There is little of cheer for those poorer pensioners out there. However, it is likely that the pre-Budget report will bring some good news with changes to the basic state pension and possibly also to pension credit, which is used to top up the incomes of the poorest pensioners.
Each year the Retail Prices Index (RPI) figure for September is used by the government to calculate the next year’s increases in the state pension and other benefits. In September, we saw inflation peak at 5.2 per cent. Therefore this will mean that from next April single pensioners will see their weekly pension payments rise by a larger than usual amount, £4.54 to £95.24, while pensioner couples will see a rise of £7.26 to £152.30.
There are charities campaigning for a greater increase for older people to reflect the real increase in living costs faced by many retirees. The Chancellor is unlikely to comply with these demands, given that the increases are so much higher than last September’s 3.9 per cent.

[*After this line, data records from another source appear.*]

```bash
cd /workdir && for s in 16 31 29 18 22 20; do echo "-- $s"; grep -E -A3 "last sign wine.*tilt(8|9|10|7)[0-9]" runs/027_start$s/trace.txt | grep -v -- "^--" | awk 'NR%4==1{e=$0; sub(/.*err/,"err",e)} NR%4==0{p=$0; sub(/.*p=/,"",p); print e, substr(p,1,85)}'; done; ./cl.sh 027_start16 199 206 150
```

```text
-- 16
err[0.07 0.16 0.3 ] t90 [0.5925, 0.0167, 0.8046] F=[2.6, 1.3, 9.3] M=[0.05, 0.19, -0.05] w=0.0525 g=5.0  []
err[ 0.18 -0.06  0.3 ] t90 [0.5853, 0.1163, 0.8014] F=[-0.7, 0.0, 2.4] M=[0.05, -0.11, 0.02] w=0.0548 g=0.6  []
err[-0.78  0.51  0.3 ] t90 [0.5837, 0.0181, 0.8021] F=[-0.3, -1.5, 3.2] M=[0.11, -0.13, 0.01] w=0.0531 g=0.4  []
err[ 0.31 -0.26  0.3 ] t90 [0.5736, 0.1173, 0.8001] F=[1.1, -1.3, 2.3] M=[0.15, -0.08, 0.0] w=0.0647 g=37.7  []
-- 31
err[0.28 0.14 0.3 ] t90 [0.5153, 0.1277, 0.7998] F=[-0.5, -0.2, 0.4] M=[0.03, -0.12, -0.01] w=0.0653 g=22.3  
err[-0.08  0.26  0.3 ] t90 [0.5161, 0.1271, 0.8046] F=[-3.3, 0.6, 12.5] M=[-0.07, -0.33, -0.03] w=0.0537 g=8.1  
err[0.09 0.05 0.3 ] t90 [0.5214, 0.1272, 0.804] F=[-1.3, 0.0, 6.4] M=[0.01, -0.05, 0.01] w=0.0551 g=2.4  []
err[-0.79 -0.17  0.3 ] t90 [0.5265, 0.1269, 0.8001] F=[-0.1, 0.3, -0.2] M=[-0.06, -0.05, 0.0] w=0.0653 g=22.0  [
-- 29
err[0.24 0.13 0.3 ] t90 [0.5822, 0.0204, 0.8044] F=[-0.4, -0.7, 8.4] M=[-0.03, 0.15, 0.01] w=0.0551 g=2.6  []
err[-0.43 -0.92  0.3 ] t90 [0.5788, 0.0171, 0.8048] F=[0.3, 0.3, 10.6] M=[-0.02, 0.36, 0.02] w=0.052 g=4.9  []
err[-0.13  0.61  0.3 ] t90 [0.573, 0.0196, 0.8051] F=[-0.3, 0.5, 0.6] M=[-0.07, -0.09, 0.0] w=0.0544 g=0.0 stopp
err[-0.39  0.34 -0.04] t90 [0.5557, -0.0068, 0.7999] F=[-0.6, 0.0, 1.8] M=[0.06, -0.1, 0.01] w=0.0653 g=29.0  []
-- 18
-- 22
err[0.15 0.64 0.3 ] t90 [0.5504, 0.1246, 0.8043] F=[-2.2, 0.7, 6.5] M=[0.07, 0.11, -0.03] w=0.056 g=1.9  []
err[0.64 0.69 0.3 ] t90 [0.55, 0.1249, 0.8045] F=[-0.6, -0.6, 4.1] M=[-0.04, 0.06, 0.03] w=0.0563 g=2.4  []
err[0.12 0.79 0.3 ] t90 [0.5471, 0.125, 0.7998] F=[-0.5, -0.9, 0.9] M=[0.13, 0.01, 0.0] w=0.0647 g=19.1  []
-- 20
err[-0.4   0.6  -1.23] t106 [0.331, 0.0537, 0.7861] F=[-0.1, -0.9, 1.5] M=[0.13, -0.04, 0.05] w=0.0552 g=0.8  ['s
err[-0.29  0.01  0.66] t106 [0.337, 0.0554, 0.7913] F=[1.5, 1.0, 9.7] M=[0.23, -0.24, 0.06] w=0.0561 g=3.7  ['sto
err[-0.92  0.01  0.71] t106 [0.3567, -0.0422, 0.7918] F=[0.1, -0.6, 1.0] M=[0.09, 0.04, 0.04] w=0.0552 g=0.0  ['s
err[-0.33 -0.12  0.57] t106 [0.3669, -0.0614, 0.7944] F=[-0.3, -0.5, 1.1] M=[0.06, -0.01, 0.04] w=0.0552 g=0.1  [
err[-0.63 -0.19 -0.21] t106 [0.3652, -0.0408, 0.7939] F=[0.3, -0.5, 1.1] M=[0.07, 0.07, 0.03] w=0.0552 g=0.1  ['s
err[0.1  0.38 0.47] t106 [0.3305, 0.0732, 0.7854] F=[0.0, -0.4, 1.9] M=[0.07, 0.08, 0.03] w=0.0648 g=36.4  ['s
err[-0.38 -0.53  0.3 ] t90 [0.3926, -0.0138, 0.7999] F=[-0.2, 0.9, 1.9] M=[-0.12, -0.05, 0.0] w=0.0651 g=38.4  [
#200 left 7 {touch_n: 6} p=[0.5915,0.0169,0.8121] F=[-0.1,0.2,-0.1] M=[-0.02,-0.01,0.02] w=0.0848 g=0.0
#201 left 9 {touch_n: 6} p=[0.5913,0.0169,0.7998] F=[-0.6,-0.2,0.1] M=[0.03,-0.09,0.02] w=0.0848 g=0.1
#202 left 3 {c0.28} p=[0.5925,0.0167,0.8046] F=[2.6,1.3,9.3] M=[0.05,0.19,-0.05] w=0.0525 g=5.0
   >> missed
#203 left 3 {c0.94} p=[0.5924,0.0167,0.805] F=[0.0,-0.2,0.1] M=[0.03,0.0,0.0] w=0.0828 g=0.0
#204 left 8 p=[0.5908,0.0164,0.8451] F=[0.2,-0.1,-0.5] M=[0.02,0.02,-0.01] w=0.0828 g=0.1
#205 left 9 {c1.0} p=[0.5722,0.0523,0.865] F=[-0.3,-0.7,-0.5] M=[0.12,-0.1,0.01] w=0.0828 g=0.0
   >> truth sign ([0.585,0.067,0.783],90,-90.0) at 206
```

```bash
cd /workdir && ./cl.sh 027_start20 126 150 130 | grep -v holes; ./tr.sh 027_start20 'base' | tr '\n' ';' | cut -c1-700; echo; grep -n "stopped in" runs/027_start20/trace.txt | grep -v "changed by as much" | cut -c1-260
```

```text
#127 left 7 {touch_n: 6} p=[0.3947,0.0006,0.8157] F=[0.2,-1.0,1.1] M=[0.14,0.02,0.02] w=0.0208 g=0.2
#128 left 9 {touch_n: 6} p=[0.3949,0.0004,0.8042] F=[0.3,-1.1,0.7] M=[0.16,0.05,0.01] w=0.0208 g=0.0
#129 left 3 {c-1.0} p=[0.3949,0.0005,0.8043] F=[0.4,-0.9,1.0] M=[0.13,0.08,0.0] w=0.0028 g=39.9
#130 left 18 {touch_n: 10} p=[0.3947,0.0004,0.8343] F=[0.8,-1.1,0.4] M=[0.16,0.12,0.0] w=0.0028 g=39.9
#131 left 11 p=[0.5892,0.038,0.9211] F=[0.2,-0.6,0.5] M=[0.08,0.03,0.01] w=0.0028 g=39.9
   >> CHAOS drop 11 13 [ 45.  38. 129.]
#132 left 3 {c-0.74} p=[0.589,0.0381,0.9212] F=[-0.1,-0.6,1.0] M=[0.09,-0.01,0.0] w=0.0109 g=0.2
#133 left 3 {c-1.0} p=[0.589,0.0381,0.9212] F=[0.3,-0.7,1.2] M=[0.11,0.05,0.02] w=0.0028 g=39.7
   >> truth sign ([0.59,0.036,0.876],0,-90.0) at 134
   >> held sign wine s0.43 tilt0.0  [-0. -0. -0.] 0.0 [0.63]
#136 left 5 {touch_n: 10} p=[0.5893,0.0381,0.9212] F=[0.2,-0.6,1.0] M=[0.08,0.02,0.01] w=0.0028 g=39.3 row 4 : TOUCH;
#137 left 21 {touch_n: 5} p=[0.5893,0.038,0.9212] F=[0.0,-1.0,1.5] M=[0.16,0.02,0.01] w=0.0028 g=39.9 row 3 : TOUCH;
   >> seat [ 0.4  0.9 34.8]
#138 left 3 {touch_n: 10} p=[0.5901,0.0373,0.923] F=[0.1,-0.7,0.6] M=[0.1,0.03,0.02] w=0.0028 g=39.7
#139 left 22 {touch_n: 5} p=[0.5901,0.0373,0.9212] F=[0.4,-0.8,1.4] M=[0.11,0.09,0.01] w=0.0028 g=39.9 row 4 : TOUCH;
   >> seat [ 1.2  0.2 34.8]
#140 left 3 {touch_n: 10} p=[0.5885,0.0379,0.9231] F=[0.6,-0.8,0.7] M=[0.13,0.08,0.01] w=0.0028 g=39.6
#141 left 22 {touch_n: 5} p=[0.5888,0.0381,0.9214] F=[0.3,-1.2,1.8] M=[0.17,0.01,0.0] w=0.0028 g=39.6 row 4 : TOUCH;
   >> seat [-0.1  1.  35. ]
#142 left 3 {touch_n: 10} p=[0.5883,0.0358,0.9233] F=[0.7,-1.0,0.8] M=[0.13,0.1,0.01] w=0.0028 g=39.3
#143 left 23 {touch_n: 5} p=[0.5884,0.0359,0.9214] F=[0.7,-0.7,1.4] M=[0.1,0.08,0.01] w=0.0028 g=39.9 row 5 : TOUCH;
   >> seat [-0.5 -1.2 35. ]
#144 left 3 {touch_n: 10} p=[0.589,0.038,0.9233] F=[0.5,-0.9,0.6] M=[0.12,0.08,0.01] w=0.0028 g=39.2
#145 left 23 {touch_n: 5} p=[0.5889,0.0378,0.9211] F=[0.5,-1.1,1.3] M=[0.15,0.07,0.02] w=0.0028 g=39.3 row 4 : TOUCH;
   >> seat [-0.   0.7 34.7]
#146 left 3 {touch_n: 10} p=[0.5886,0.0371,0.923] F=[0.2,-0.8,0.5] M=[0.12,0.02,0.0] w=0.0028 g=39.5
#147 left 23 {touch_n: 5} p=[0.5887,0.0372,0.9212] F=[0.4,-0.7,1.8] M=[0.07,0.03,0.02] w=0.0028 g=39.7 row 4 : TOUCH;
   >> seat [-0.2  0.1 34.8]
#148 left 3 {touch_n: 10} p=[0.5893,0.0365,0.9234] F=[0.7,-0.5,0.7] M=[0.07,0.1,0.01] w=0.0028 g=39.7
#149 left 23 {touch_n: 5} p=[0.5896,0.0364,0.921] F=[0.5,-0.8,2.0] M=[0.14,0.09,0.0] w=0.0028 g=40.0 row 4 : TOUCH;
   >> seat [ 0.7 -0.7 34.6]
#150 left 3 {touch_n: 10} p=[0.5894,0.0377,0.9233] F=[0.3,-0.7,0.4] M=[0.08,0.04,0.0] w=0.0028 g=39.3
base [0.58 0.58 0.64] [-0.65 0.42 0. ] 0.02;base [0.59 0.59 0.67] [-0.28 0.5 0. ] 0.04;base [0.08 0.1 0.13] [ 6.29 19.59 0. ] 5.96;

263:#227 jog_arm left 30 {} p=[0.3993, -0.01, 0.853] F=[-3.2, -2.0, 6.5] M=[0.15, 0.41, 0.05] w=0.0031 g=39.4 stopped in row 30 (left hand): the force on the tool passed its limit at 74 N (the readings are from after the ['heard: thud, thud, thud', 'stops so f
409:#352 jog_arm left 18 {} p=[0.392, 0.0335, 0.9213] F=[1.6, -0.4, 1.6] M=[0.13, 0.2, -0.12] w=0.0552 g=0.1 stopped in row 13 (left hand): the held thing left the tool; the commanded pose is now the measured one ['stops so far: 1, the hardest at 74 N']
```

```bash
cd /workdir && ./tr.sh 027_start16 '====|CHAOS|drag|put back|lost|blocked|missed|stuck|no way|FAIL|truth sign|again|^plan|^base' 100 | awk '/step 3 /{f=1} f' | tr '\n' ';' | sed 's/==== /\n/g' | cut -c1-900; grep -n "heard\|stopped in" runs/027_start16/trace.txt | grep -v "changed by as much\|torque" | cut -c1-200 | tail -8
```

It is inconceivable that the Chancellor will ditch winter fuel payments, given the ever increasing cost of energy. You never know, he might even increase them.
There is also school of thought that Mr. Darling might remove the statutory obligation for retirees to buy a pension annuity at age 75 as the value of many retirement funds have been hit so hard by the turmoil in the financial markets in the past year.
I guess we’ll just have to wait to find out.